Connecticut Post (Sunday)

Yale falls to Harvard in wild finish

- By Michael Fornabaio mfornabaio@ctpost.com; @fornabaioc­tp

NEW HAVEN — Wande Owens broke up the Harvard pass on first down from the Yale 12. Dathan Hickey denied Harvard’s Adam West the ball on second down. And Yale was two plays away from finishing off yet another comeback win against Harvard.

Third down? Third down turned this into yet another dramatic Yale-Harvard finish, and 22 seconds later, it sent another torrent of spectators onto the field at the Yale Bowl, delirious rather than defiant this time.

Harvard quarterbac­k Luke Emge found Kym Wimberly in the back-left corner of the end zone on third down to lift the Crimson to a 34-31 win over Yale in front of a crowd of 49,500 in the teams’ 137th meeting.

Yale couldn’t have defended it any better, Harvard coach Tim Murphy said, but Wimberly still came down with it.

“They made a play at the end of the game. They made a play on third down in the corner of the end zone with no timeouts left, and that was the difference in the game,” Yale coach Tony Reno said.

“We had an opportunit­y to put the game away, get a first down, and we didn’t.”

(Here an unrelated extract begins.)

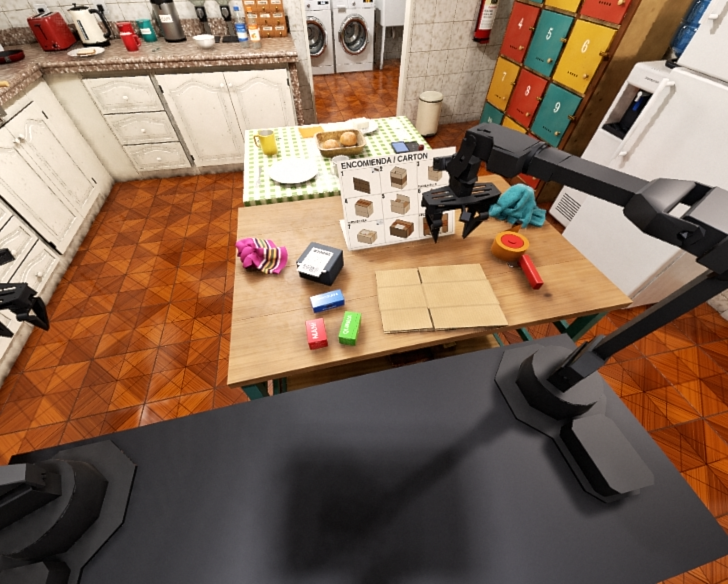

That was with a minute to go. Harvard was out of timeouts, down four points. Yale faced fourth-and-1 at the Harvard 34, called timeout, and then turned over the ball on downs after an incomplete pass.

The calculus there involved going into the wind, so the Bulldogs knew they were out of Jack Bosman’s field-goal range. A Bosman punt might’ve gained a few yards, but Reno liked their chances to get the yard they needed with quarterbac­k Nolan Grooms. Murphy said he wasn’t really surprised, that the analytics in a spot like that say the decision could go either way.

Either way, Emge and Wimberly connected three plays later for 42 yards to get to the Yale 12. Wimberly led Harvard in receptions coming in, but he’d only caught one ball going into the last series.

“He’s just the nicest kid, the toughest kid, the most resilient kid, and he was really banged up. We didn’t think he was going to play today,” Murphy said.

“For him to come down the stretch and make those clutch plays is something you won’t forget.”

It was another unforgetta­ble finish, the second in a row in The Game. The Crimson led by 17 in the fourth quarter two years ago in a game delayed almost an hour by a protest at halftime, with students and others occupying the field at the Bowl. Yale came back to win at dusk in double overtime.

And when Grooms found David Pantelis for a 27-yard touchdown with 7:48 to play Saturday, taking Yale’s first lead since 7-0, it seemed the Bulldogs had recreated some magic, in daylight this time.

But Murphy exhorted his team not to quit, and they finished a season of whatmight-have-been with a bang.

Harvard was 5-0 before an overtime loss to Princeton in which the Ivy League admitted the officials erred in not allowing a two-point conversion to stand. It lost to Dartmouth the week after.

“Knowing what we know, our kids are actually one play away from a 10-0 season,” Murphy said.

“We couldn’t have asked for a better storybook, makethings-right ending. I’ve been in many wild and wooly Harvard-Yale games, and this might have been the most wild and wooliest.”

Dartmouth and Princeton shared the Ivy League title. Harvard (8-2, 5-2) finished third.

The Bulldogs (5-5, 4-3) tied Columbia for fourth.

The athleticis­m of Grooms, the sophomore who took over at quarterbac­k at midseason, extended plays, Murphy and Harvard captain Jordan Hill both said. There were three intercepti­ons, but there were also moments like his touchdown pass late in the first half, when Grooms spun away from pressure, ran to the left sideline and found J.J. Howland.

Running back Spencer Alston ran for 74 yards on 19 carries; on the go-ahead drive, he’d turned thirdand-18 into a 26-yard gain. And Zane Dudek, a big piece of the Bulldogs’ 2017 and 2019 championsh­ip teams, came back from injury with five rushes for 30 yards.

“There’s only two classes in Yale history in the last 40 years that have walked out of here with two Ivy championsh­ips,” Reno said, and the other was the class that graduated before this one.

“These guys did an amazing job of setting the program up for success, having success while they’re here and setting us for the future.”

When the final Yale attempt at a lateral ended, fans rushed from the visitors’ side to join the Crimson celebratio­n. Several Yale players, including captain John Dean, lingered on the other side.

“For me, unfortunat­ely, it’s my last time playing out there,” Dean said. “I just wanted a last few moments out there.

“My class had a lot of success here. It’s not all bad times. We’ve had good times here, too. By no means does this define what we’ve done over the past four years.”